El eterno vals legal de Axl Rose y su exmánager

En un giro que nadie, absolutamente nadie, pudo prever (excepto, quizás, cualquier persona que haya seguido la carrera de la banda durante los últimos treinta y cinco años), la sacra institución de Guns N’ Roses se encuentra nuevamente sumergida en las procelosas aguas de un litigio. No es por un disco nuevo, desde luego; esa es una empresa que requeriría un milagro mayor. El conflicto, esta vez, orbita alrededor de un artefacto aún más peligroso y subversivo: un libro.

Alan Niven, un caballero que en una época pretérita, cuando el pelo era alto y los principios a menudo bajos, ejerció como mánager del grupo, ha tenido la osadía de intentar publicar sus memorias. La obra, un ominoso volumen titulado “Sound N’ Fury: Rock ‘N’ Roll Stories”, promete desenterrar los cadáveres que yacen en el jardín de las delicias de la era del “Appetite for Destruction”. Ante esta afrenta, la reacción del déspota ilustre de la banda, Su Majestad Axl Rose, ha sido tan rápida como predecible: desenvainar el acero de sus abogados.

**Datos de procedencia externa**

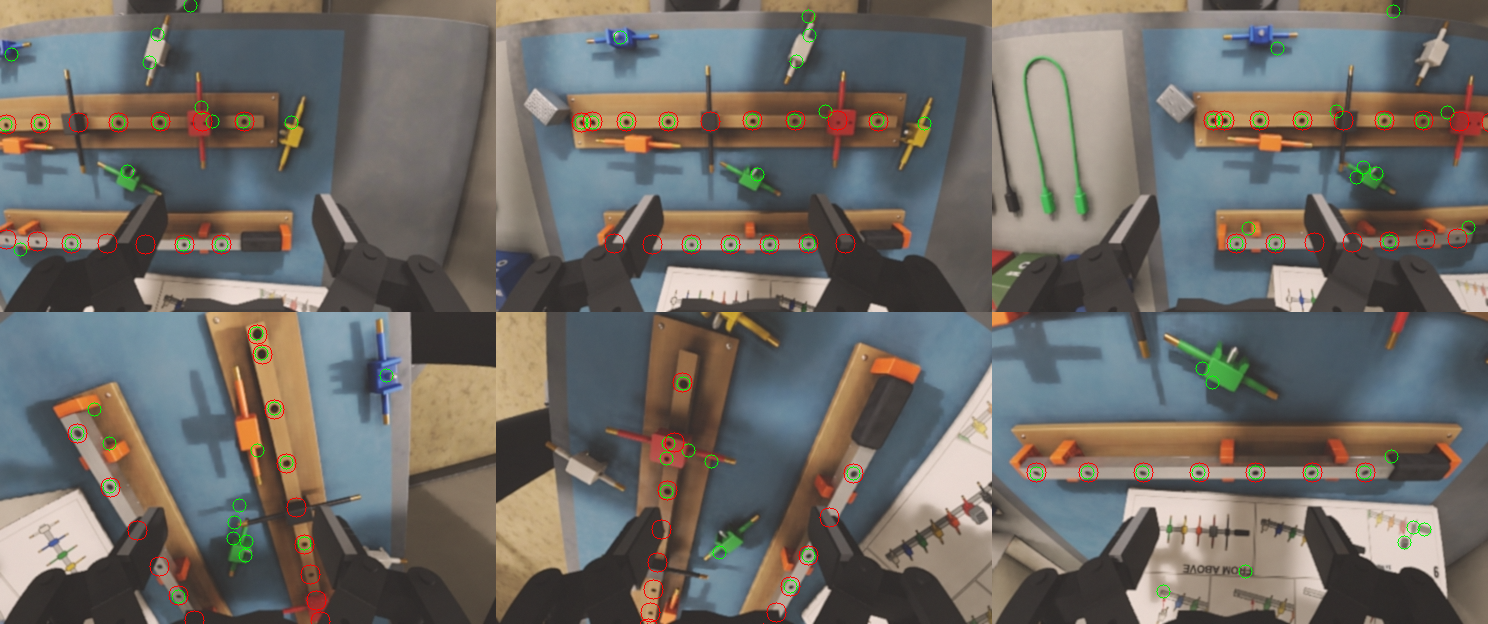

El proceso de publicación del libro ha devenido en una farsa kafkiana. Originalmente programado para iluminar las mentes en julio de 2025, su lanzamiento fue primero pospuesto hasta septiembre y luego exiliado al lejano marzo de 2026. La causa, alega Niven, no es la pereza del editor, sino una campaña de terror legal orquestada desde el trono del Sr. Rose, quien invoca un arcaico y polvoriento “acuerdo de confidencialidad” firmado en 1991 como si fuera un pergamino sagrado que le concede derechos de censura perpetua.

Niven, con la paciencia de un santo y el rencor de un rockero despechado, ha soltado la lengua. “Axl parece olvidar que en 1986 nadie quería manejarlo”, declaró, recordando aquellos días gloriosos en los que, según su relato, transformó a una banda de alborotadores indomables en una máquina de imprimir billetes, llegando a vender el mítico Wembley Stadium. “Lo que tenemos aquí es una falta de aprecio”, sentenció, subestimando grotescamente la situación. No es falta de aprecio, querido Alan, es la aplicación de la primera ley del rockstar megalómano: toda historia es mi historia, y sólo yo puedo contarla.

Los documentos judiciales pintan un cuadro de amenazas legales lloviendo sobre Niven y su valiente editor canadiense, ECW Press. El exmánager sostiene que aquel acuerdo de antaño no era un contrato, sino un simple “arreglo” para vender sus “derechos de comisión perpetua”. Una distinción jurídica fascinante que, en el circo de los tribunales, equivale a discutir sobre el número de ángeles que bailan sobre la cabeza de un abogado.

La raíz de este enredo se remonta a 1991, cuando el cantante, en un acto de pura voluntad soberana, decidió que el grupo no avanzaría ni un milímetro más mientras Niven estuviera en la foto. Así se quebró la alianza que forjó uno de los discos más vendidos de la historia del hard rock. Para colmo de males, Niven ha lanzado otra bomba: acusa a Rose de acaparar el control financiero de la banda, asegurando que el vocalista se embolsa un regio cincuenta por ciento de todos los ingresos. Una distribución que haría palidecer de envidia a un monarca absoluto del siglo XVIII.

En resumen, nos encontramos ante un espectáculo sublime: un hombre que anhela contar su verdad y otro que se erige en el guardián único de la narrativa oficial, librando una batalla épica no en un escenario, sino en el más mundano y burocrático de los juzgados. El rock and roll, al parecer, no está muerto; sólo está en libertad condicional.